VMS staff works year-round with the Orange County Fire Authority (OCFA) to create and maintain “defensible space”—a practice to combat wildfires, especially in the wildland-urban interface. Defensible space reduces the risk of fire spread and provides firefighters a safer space from which to defend a threatened area.
In the Village, defensible space is divided into two landscaping areas: wildland and interior. The goal in wildland areas, adjacent to gates 9, 10 and 11, is to remove vegetation adjacent to Village boundary walls. The protected land adjacent to the Village is managed by the Nature Conservancy. Staff works with OC Parks and the conservancy to access the land and perform mandatory wildlife studies, enabling VMS to remove a 30-foot band of vegetation directly adjacent to the walls to create defensible space. This work is scheduled for June.
Over the past two years, staff has been working with OC Parks and the conservancy to increase this defensible space to 100 feet. The conservancy agreed, with some environmental and wildlife mitigation requirements in place. OC Parks is working on the mitigation plan and will submit it to staff once it is complete.
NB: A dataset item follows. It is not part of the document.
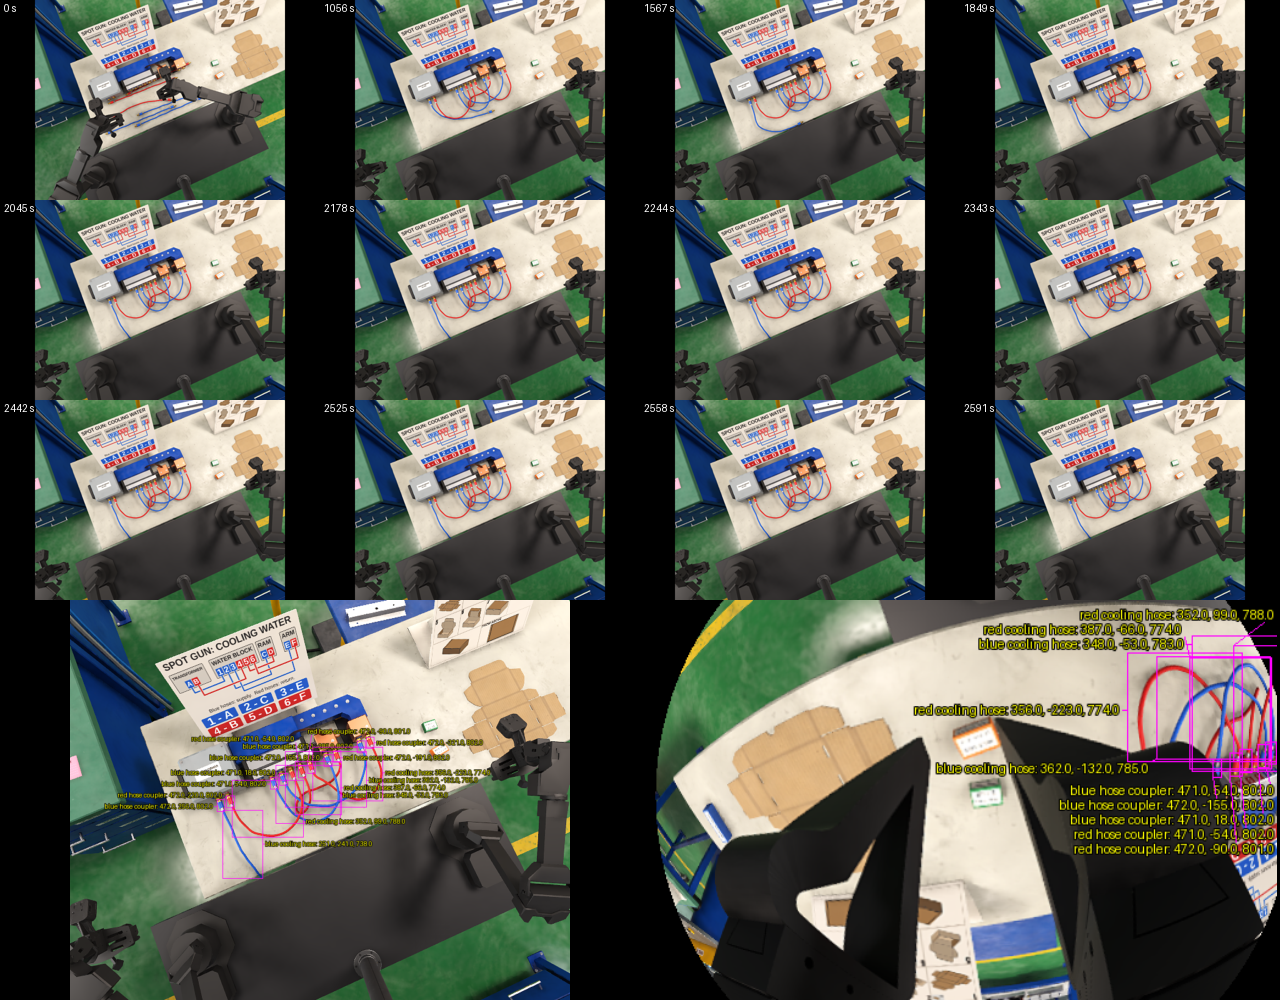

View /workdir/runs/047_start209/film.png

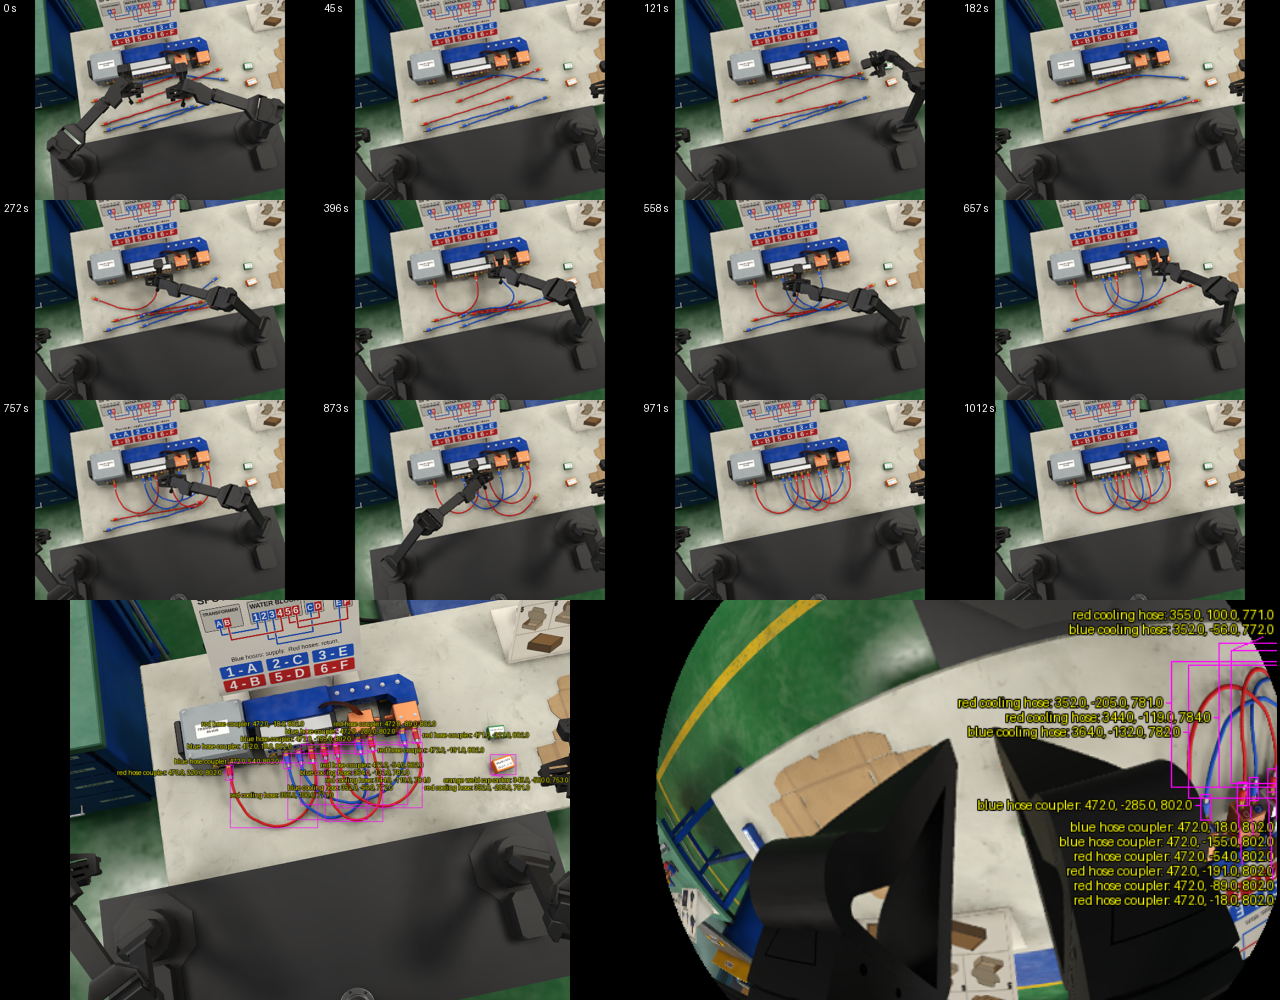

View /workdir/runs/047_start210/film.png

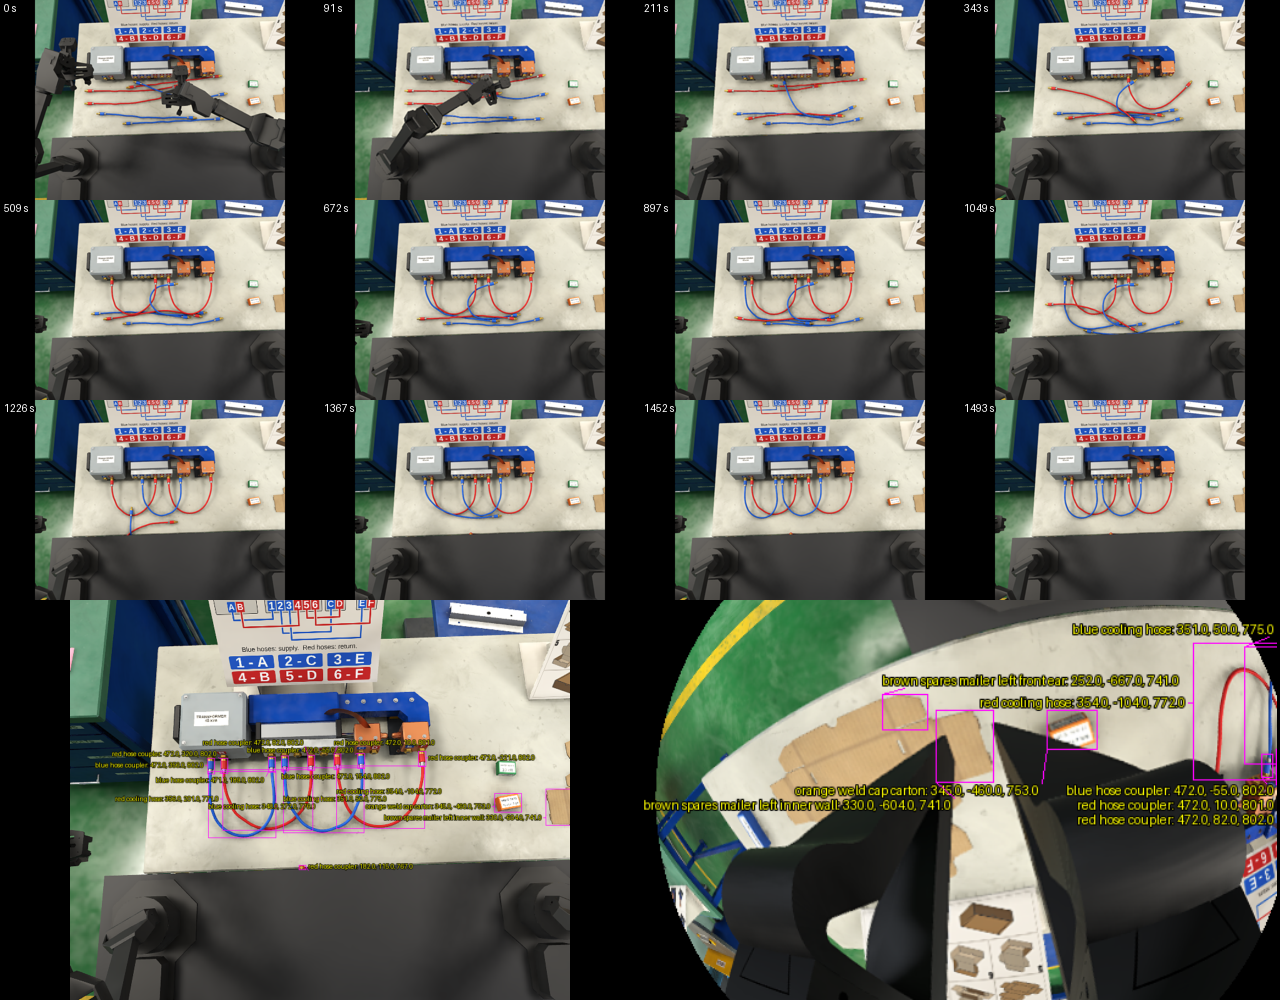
The second concept of defensible space is fuel reduction, or selectively thinning and pruning plants to reduce the combustible fuel mass of the remaining plants. This practice, which breaks up continuous, dense and uninterrupted vegetation, is being used on interior slopes. Ground cover is cut to 12 inches, shrubs are reduced to 2 feet and tree skirts are raised to 7 feet. This work, under contract with Mission Landscape, is completed twice a year.
Staff recently met with OCFA, which annually inspects all landscaping within high fire-risk areas, or fire hazard severity zones (FHSZ), which are determined by Cal Fire and changeable over time. View Village zones here.
This year, OCFA is requesting Village landscaping to begin fire hardening within red FHSZ, which are mostly in gates 10 and 11. As crews work their way through these parts of the Village, they will perform the following new tasks mandated by Cal Fire to reduce the fire threat: reducing shrub height under windows to 2 feet below the sill, removing leaf growth from the lower 1 foot of shrubs, and reducing tall shrub height to maintain a 4-foot clearance below roof eaves.